Sus hermanas, su padre y ella se echaron a la espalda esa dura tarea -quisieran o no- mientras seguían con sus vidas... y se instalaba una tristeza en la nuca que no les dejaba estar en el día a día al 100%. Aunque durante esos nueve años siguieron discutiendo y mandándose a la mierda, compartían un dolor, un cansancio y una frustración comunes que les hizo empatizar unos con otros como nunca antes...

'Yo no moriré de amor' surge obviamente de esta experiencia, siendo lo más destacable de ella, precisamente, su fina y curtida sensibilidad para con un tema que Matute conoce de primerísima mano. Si una película dramática se supone que persigue "una verdad", Matute vuelca la suya en cada fotograma de esta suerte de ecuánime exorcización personal.

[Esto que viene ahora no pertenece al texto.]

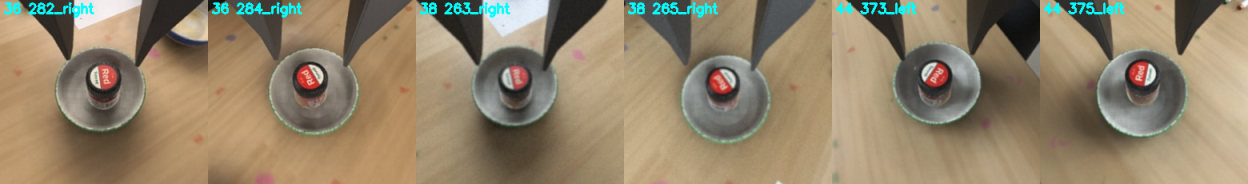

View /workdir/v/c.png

De manera templada y delicada, harto sincera y sentida.

Una "verdad" con la que Matute no obstante se muestra en paz, y que transmite con expresiva y sutil contención. Esa mirada que no hace falta verbalizar, esa situación que no hace falta sobredimensionar. La película viene a ser la historia de una joven empujada a madurar antes incluso de saber quién es, y a sacrificar parte de su juventud por llamémosle amor. Por algo que aún no comprende que desafía "lo normal".

"Una mochila" que además siempre llevará sobre sus espaldas, lo asuma o no. Todos estos sentimientos atravesados, como querer huir, culpar al familiar por lo que está pasando, la impaciencia y la rabia, la disociación emocional o desear que la muerte llegara ya, están presentes en el filme. Pero no es la adolescente, sino la mujer quien los traduce al lenguaje del cine con su madurez emocional y perspectiva vital.  

Lo que define a 'Yo no moriré de amor', un duro y feroz pero conmovedor y esperanzador drama en torno a la certeza del dolor que hace de la mesura su caballo de batalla. A quien es dueño de la verdad no le hace falta gritar. Matute vuelca la suya con claridad y delicadeza, sin alzar la voz; con una honestidad de primera piel que empapa con sutileza y sin sentimentalismo cada fotograma, cada interpretación.

Es evidente que se trata de una película personal; tanto, como que a Matute no le hace falta adornar su/la historia, ni regodearse en el dolor para que el filme resplandezca con el cálido dramatismo con el que lo hace. 90 minutos de pura y honesta concreción narrativa, no tanto sobre la dureza de una enfermedad neurodegenerativa como sobre los momentos que definen la relación entre las personas. Y a las personas.